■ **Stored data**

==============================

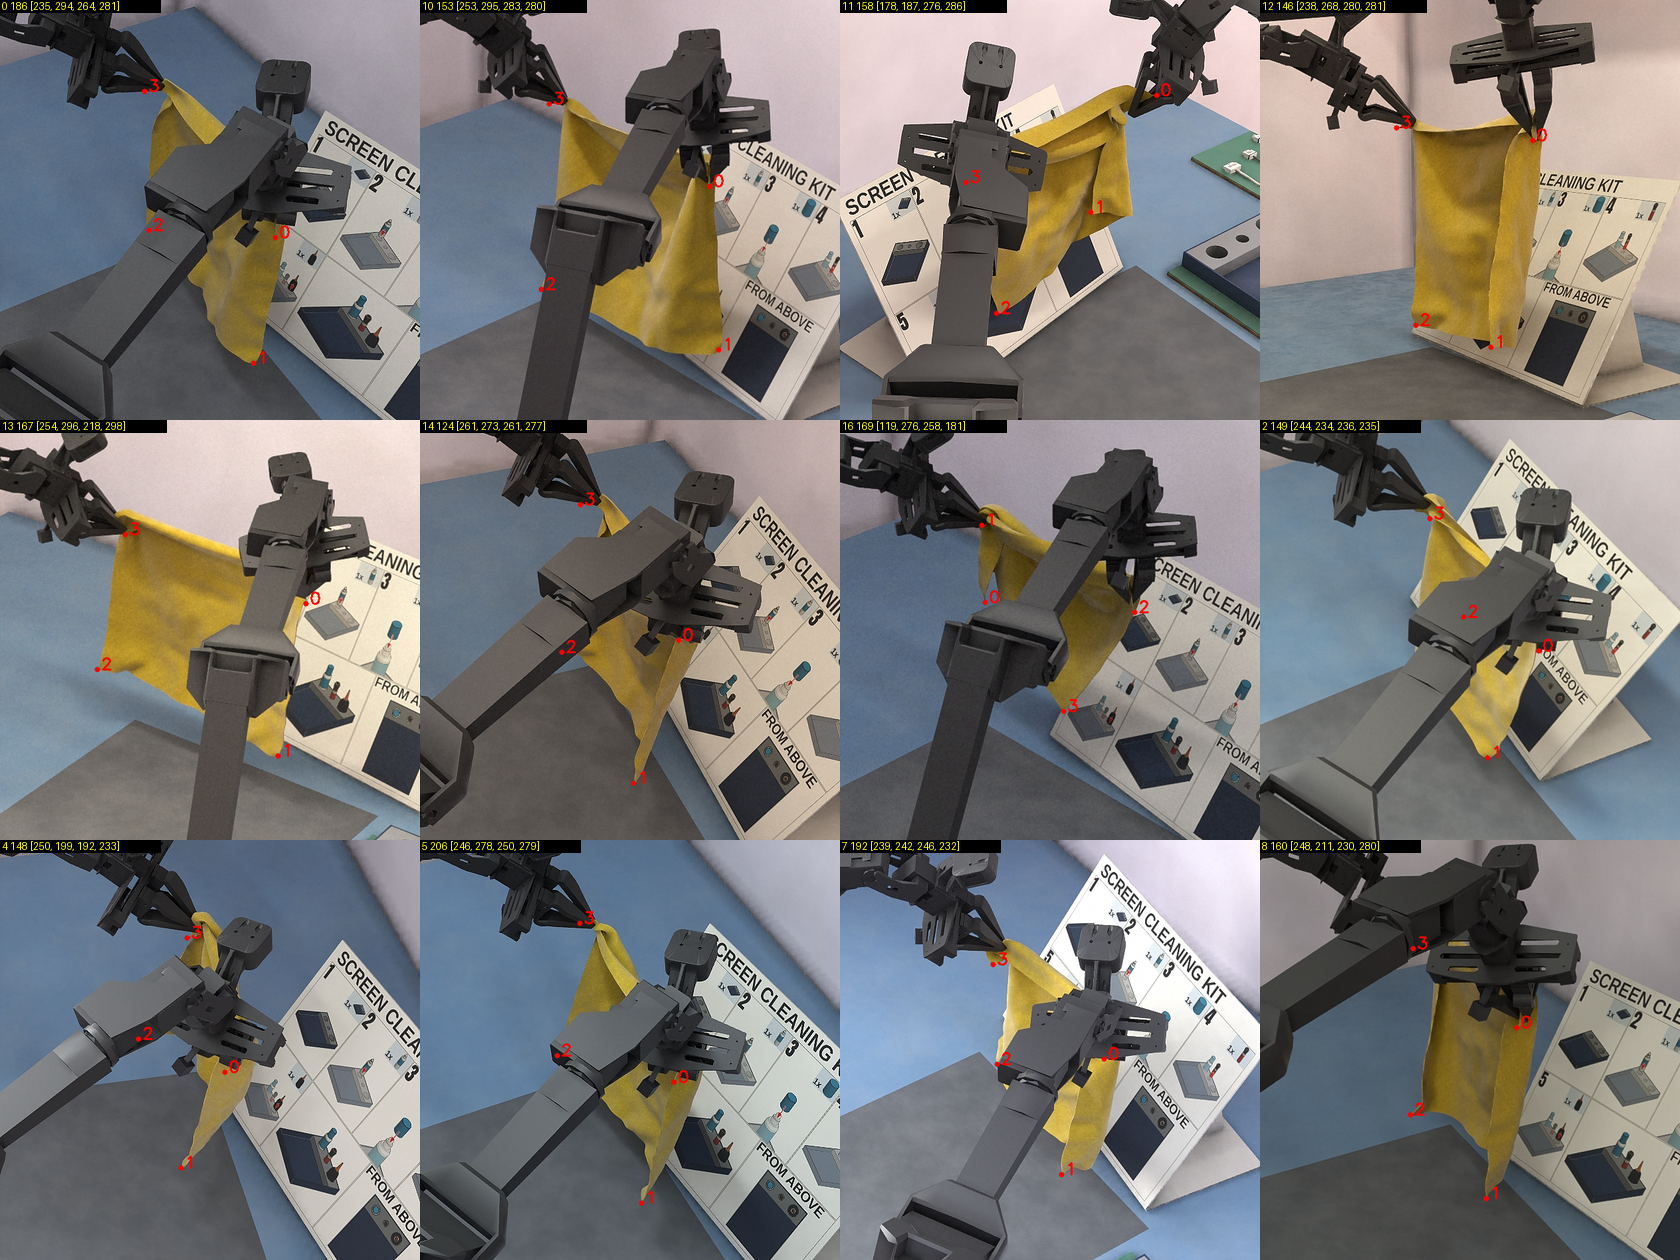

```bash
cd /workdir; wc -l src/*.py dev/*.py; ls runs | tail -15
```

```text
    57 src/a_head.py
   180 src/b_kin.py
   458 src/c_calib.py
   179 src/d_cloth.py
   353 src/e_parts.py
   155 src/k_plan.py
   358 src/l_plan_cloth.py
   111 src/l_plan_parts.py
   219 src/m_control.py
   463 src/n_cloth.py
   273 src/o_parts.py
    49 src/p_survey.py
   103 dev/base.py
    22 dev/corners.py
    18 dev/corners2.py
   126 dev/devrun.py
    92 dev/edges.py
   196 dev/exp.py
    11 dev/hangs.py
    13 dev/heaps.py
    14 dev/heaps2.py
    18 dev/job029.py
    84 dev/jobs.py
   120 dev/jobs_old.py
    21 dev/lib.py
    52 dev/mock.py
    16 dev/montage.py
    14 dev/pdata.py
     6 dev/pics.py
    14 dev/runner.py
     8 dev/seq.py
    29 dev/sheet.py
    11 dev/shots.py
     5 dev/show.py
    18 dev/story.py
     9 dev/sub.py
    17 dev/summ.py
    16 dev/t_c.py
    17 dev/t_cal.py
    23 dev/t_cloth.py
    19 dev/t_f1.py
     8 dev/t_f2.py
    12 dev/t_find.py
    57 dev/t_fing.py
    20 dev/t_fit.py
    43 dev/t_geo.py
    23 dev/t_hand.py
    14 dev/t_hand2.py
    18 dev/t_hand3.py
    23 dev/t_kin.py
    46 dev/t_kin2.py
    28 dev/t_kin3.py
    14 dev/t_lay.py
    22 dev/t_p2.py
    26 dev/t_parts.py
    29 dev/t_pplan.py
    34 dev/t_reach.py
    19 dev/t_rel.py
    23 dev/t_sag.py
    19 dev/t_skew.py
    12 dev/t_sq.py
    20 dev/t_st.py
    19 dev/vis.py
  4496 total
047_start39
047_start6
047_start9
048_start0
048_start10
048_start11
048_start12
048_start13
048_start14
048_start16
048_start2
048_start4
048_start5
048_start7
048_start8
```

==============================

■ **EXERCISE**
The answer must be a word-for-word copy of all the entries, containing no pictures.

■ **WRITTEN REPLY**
```bash
cd /workdir; wc -l src/*.py dev/*.py; ls runs | tail -15
```

```text
    57 src/a_head.py
   180 src/b_kin.py
   458 src/c_calib.py
   179 src/d_cloth.py
   353 src/e_parts.py
   155 src/k_plan.py
   358 src/l_plan_cloth.py
   111 src/l_plan_parts.py
   219 src/m_control.py
   463 src/n_cloth.py
   273 src/o_parts.py
    49 src/p_survey.py
   103 dev/base.py
    22 dev/corners.py
    18 dev/corners2.py
   126 dev/devrun.py
    92 dev/edges.py
   196 dev/exp.py
    11 dev/hangs.py
    13 dev/heaps.py
    14 dev/heaps2.py
    18 dev/job029.py
    84 dev/jobs.py
   120 dev/jobs_old.py
    21 dev/lib.py
    52 dev/mock.py
    16 dev/montage.py
    14 dev/pdata.py
     6 dev/pics.py
    14 dev/runner.py
     8 dev/seq.py
    29 dev/sheet.py
    11 dev/shots.py
     5 dev/show.py
    18 dev/story.py
     9 dev/sub.py
    17 dev/summ.py
    16 dev/t_c.py
    17 dev/t_cal.py
    23 dev/t_cloth.py
    19 dev/t_f1.py
     8 dev/t_f2.py
    12 dev/t_find.py
    57 dev/t_fing.py
    20 dev/t_fit.py
    43 dev/t_geo.py
    23 dev/t_hand.py
    14 dev/t_hand2.py
    18 dev/t_hand3.py
    23 dev/t_kin.py
    46 dev/t_kin2.py
    28 dev/t_kin3.py
    14 dev/t_lay.py
    22 dev/t_p2.py
    26 dev/t_parts.py
    29 dev/t_pplan.py
    34 dev/t_reach.py
    19 dev/t_rel.py
    23 dev/t_sag.py
    19 dev/t_skew.py
    12 dev/t_sq.py
    20 dev/t_st.py
    19 dev/vis.py
  4496 total
047_start39
047_start6
047_start9
048_start0
048_start10
048_start11
048_start12
048_start13
048_start14
048_start16
048_start2
048_start4
048_start5
048_start7
048_start8
```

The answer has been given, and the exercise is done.